Most surprising was Mr Blunkett's claim of £20,608. In addition to the Belgravia apartment gifted by the state, he gets a rental income from a house in Southfields in South-West London and has the use of a property on the Chatsworth estate owned by the Duchess of Devonshire.
Downing Street excused the payments to Mr Blair on the grounds that his Sedgefield home is used as an office. But he and wife Cherie are also claiming rental income from the two flats they own in Bristol and their £3million townhouse in London.
Foreign Secretary Jack Straw claimed £17,780 despite enjoying two grace and favour homes.
Gordon Brown, who rents a separate flat in Central London and only uses his Downing Street residence for official receptions, claimed £20,285 in Additional Costs Allowance. He also has the run of the 214-acre Dorneywood estate in Buckinghamshire, which he shares with John Prescott.

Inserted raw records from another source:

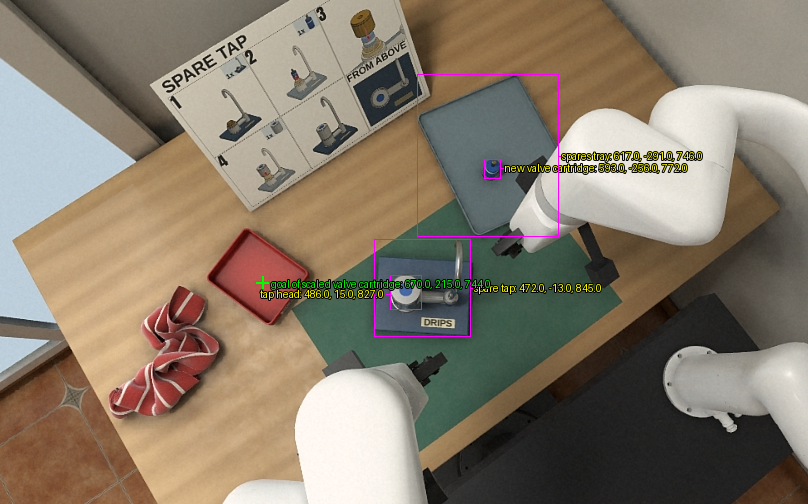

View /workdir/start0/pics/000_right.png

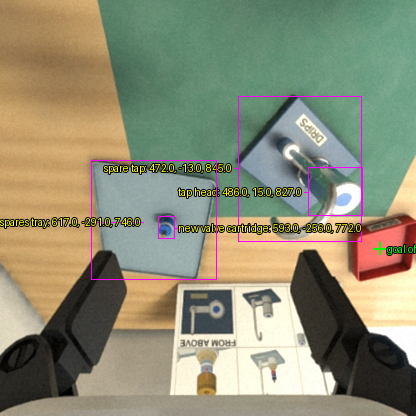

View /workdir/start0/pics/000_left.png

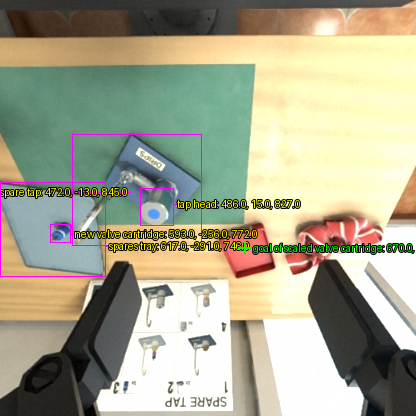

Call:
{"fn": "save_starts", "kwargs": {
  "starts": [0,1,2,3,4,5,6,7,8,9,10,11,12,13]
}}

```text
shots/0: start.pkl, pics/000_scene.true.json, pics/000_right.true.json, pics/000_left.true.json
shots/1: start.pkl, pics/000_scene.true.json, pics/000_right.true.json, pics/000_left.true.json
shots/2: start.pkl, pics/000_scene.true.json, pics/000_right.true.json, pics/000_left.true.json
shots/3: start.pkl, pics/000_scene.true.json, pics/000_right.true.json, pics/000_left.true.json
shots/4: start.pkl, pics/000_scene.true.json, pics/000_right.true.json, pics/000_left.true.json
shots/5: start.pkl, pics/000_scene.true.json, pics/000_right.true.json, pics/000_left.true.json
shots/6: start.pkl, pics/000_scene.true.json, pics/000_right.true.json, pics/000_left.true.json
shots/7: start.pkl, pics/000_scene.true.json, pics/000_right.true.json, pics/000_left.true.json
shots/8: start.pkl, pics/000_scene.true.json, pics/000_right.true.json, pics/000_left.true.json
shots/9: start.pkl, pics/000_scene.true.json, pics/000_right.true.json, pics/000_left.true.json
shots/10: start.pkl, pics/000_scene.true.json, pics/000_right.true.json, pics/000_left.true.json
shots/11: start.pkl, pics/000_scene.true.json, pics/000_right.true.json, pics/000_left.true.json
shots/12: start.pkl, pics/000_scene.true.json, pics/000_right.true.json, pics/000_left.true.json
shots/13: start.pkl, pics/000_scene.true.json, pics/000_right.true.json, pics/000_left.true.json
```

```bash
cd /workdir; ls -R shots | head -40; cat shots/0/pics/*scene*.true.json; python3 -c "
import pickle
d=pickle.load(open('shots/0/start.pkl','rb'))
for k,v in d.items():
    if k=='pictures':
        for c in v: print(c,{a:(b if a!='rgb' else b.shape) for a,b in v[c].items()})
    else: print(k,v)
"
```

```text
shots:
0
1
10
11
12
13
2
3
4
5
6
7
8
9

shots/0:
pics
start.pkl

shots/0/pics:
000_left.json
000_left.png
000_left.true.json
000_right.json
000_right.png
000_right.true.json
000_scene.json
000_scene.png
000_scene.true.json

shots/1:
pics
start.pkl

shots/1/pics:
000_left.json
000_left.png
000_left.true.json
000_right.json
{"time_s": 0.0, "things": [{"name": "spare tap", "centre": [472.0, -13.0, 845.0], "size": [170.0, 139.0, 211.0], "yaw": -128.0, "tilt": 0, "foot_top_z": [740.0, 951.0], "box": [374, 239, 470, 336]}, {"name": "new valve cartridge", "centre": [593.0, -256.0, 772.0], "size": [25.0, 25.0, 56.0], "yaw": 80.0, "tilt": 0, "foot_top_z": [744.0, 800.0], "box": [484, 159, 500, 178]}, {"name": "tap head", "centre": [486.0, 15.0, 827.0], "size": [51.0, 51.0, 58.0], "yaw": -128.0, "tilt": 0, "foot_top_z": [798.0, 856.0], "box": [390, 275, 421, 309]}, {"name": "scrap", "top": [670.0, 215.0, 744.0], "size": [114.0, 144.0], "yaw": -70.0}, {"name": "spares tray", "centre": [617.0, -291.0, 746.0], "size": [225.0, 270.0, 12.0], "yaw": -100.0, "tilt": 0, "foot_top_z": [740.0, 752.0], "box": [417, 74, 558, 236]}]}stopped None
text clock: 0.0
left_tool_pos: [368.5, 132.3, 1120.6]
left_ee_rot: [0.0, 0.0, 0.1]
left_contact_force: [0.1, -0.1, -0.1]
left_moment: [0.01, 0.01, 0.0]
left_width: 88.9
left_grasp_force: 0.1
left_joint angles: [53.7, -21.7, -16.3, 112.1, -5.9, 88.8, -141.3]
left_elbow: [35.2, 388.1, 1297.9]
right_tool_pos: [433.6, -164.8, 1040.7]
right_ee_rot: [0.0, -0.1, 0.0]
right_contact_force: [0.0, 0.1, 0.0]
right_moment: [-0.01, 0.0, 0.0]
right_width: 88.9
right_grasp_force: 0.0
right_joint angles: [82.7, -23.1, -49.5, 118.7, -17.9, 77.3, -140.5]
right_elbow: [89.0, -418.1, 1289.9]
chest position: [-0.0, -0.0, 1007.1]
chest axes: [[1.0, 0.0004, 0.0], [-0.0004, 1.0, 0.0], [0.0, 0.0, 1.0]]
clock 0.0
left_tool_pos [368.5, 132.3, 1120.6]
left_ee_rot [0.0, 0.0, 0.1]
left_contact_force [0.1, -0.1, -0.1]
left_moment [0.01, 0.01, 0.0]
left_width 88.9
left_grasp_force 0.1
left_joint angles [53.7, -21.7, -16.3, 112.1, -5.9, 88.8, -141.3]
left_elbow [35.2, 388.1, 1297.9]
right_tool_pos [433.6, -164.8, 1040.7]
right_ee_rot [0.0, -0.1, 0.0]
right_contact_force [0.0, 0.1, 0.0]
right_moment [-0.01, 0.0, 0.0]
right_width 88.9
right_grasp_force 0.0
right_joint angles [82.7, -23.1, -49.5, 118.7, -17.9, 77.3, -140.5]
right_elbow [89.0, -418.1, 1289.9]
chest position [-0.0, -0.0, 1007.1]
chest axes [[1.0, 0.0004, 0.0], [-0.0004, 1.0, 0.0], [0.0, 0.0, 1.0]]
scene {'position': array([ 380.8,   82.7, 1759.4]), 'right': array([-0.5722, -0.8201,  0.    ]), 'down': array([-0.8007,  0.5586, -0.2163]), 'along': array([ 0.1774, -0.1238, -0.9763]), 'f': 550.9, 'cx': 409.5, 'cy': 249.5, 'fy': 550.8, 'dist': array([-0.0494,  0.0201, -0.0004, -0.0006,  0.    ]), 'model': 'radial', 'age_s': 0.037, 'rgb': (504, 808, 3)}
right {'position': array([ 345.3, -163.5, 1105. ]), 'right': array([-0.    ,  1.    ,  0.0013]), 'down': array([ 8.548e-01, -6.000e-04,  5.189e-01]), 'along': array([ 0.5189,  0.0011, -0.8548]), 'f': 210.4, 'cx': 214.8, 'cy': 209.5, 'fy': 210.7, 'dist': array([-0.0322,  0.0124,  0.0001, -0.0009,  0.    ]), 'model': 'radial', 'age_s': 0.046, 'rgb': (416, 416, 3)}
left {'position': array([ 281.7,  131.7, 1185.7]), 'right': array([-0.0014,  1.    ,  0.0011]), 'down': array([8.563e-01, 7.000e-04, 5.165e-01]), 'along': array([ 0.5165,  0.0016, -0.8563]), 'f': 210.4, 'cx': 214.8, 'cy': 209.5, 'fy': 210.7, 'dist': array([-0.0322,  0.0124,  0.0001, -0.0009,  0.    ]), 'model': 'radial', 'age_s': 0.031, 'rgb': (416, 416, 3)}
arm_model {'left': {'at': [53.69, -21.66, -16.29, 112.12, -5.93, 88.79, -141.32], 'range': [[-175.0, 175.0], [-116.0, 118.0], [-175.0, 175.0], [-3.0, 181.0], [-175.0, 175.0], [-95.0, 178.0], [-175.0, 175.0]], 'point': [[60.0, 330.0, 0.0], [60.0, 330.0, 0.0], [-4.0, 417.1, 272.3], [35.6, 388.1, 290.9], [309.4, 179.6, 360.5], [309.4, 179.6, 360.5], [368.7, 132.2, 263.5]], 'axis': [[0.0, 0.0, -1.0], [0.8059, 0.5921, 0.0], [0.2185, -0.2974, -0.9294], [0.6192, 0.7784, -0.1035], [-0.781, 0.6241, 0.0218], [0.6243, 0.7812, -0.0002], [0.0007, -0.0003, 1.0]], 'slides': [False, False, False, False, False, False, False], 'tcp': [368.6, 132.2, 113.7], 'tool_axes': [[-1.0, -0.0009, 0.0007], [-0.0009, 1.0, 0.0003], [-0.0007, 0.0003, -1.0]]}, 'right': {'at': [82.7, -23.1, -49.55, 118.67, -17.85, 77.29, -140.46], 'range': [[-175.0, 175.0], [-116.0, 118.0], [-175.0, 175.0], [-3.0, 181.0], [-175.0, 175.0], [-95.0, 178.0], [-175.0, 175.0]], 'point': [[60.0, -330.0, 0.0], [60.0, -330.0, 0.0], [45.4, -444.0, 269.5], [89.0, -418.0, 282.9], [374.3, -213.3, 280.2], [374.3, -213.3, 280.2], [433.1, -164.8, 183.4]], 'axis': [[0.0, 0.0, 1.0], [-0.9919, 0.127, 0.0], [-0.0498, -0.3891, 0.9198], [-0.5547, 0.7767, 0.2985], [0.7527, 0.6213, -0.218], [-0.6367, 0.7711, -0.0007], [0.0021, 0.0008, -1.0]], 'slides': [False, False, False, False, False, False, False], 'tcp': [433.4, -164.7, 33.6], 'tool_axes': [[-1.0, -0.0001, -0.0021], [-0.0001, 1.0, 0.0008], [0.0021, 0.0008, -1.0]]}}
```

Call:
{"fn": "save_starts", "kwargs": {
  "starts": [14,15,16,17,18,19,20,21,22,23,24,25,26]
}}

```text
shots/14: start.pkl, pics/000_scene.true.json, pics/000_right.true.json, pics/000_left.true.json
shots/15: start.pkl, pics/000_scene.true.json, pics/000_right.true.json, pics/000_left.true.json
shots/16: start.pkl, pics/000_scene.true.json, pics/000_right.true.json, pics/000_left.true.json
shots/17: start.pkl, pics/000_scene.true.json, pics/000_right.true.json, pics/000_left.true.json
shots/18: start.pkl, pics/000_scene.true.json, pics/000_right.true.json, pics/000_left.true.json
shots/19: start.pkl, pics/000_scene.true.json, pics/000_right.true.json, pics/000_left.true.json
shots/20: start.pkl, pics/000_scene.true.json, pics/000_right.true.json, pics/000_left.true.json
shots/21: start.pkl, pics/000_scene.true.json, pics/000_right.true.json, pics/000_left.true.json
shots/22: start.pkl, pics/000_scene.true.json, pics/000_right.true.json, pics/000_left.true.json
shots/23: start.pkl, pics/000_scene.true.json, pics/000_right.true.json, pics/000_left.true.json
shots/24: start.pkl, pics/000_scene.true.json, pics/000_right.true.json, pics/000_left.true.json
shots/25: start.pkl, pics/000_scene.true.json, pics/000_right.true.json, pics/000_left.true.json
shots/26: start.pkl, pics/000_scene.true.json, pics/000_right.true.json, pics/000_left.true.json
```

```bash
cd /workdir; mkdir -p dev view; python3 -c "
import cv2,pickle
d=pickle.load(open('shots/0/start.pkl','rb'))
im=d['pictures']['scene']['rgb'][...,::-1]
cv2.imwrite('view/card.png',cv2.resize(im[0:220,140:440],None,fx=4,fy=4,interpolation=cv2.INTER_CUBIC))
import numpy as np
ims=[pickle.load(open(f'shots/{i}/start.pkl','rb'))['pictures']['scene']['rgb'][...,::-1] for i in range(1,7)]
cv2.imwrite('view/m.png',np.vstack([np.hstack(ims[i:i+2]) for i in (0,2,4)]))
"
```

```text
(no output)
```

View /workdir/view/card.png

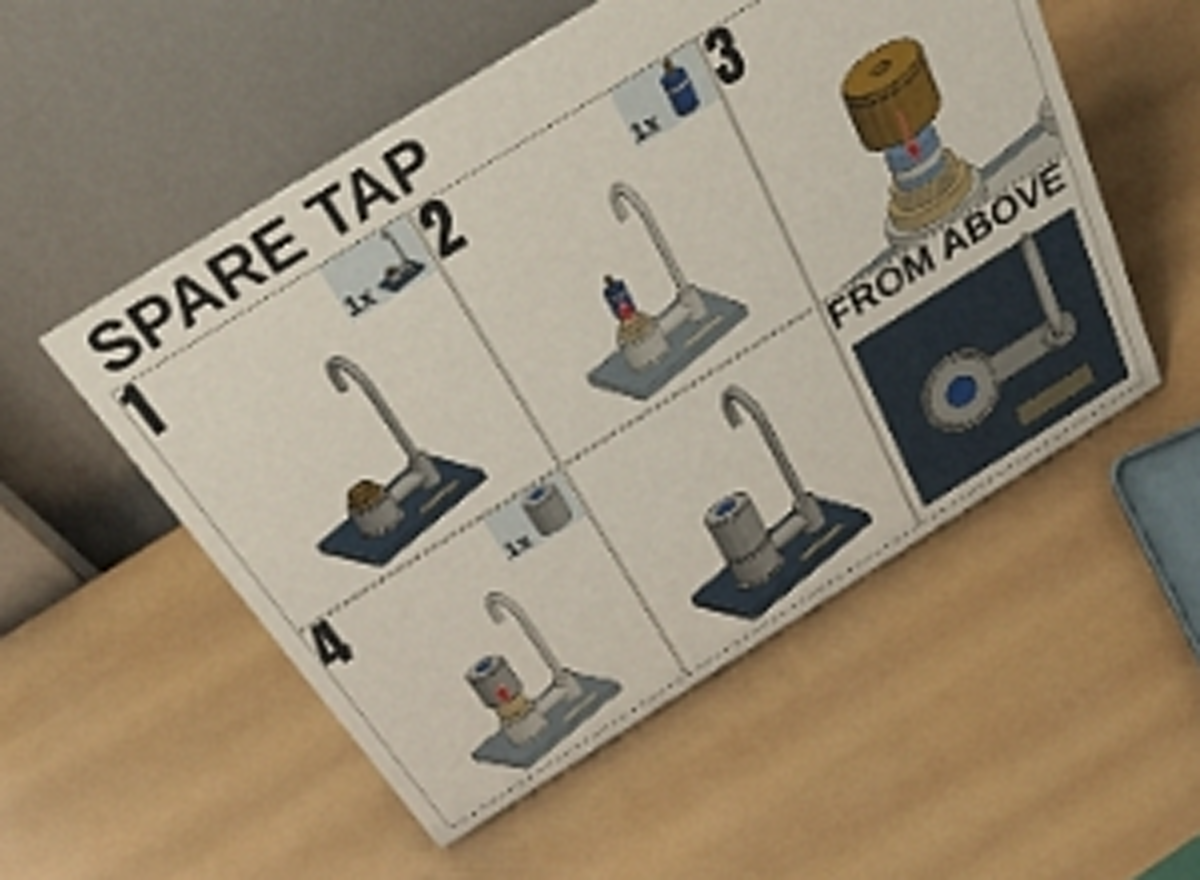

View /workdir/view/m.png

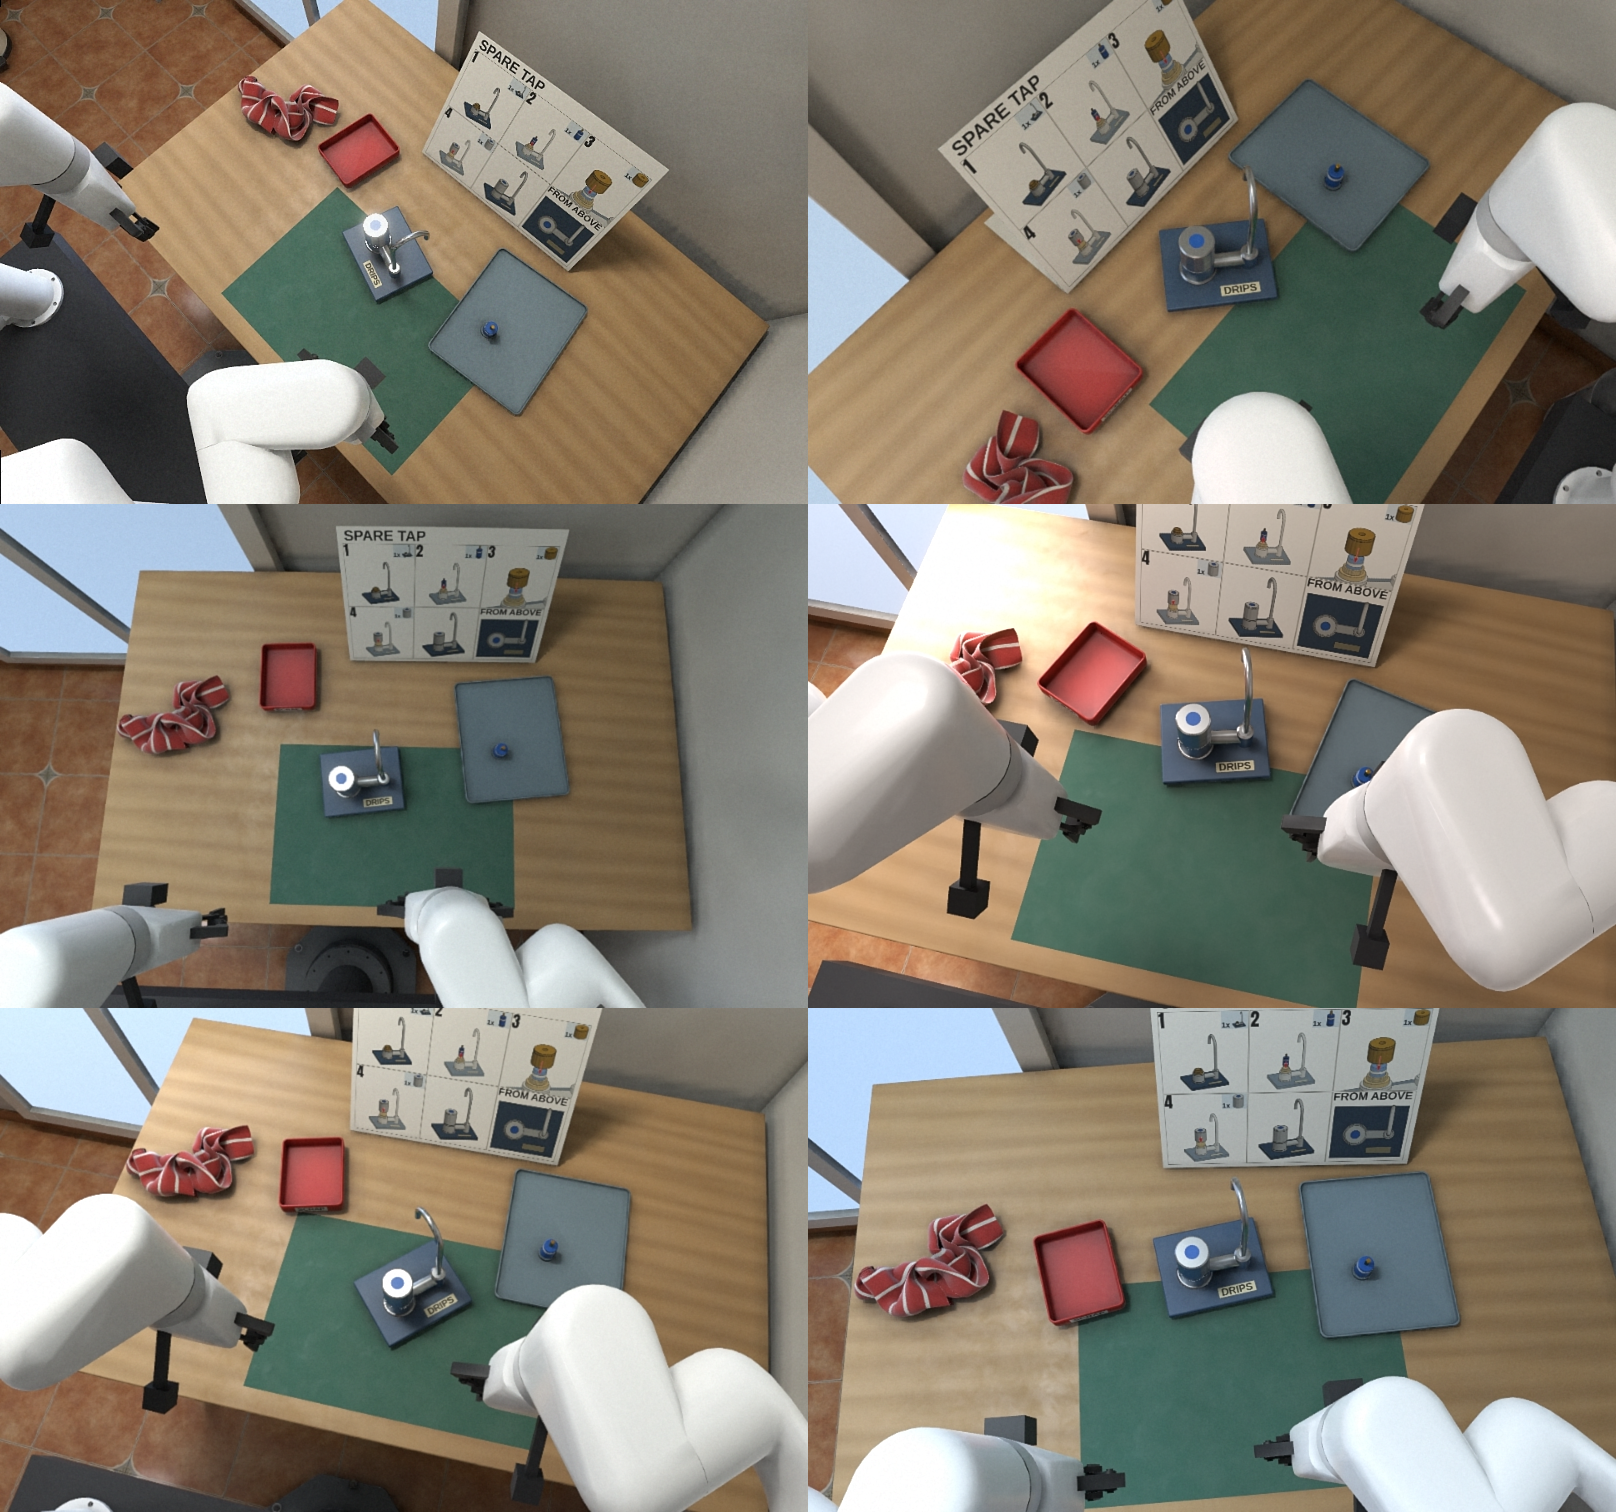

The Deputy Prime Minister, who claimed £14,166 in housing allowance, also has a flat in Admiralty House, along with Geoff Hoon, who claimed £20,902 and Environment Secretary Margaret Beckett, who claimed £19,088 for her home in Derbyshire which she already owns outright.
Both Mr Hoon and Mrs Beckett supplement their income by renting out their old London flats. Mrs Beckett also pocketed £91,136 in staff costs, which include money paid to her husband Leo who runs her parliamentary constituency office.
All the payments are within the rules, but Lib Dem MP Norman Baker said: 'It looks like ministers are ripping off the system. We have come a long way from homes fit for heroes from the socialist government after the war to third homes fit for Cabinet ministers from this Labour Government.'
Martin Bell, the former independent MP and anti-sleaze campaigner, said: 'It is reasonable for MPs to have a home in London and a home in the constituency but if you're a government minister and you've got a grace-and-favour home there's no justification for making any further claim.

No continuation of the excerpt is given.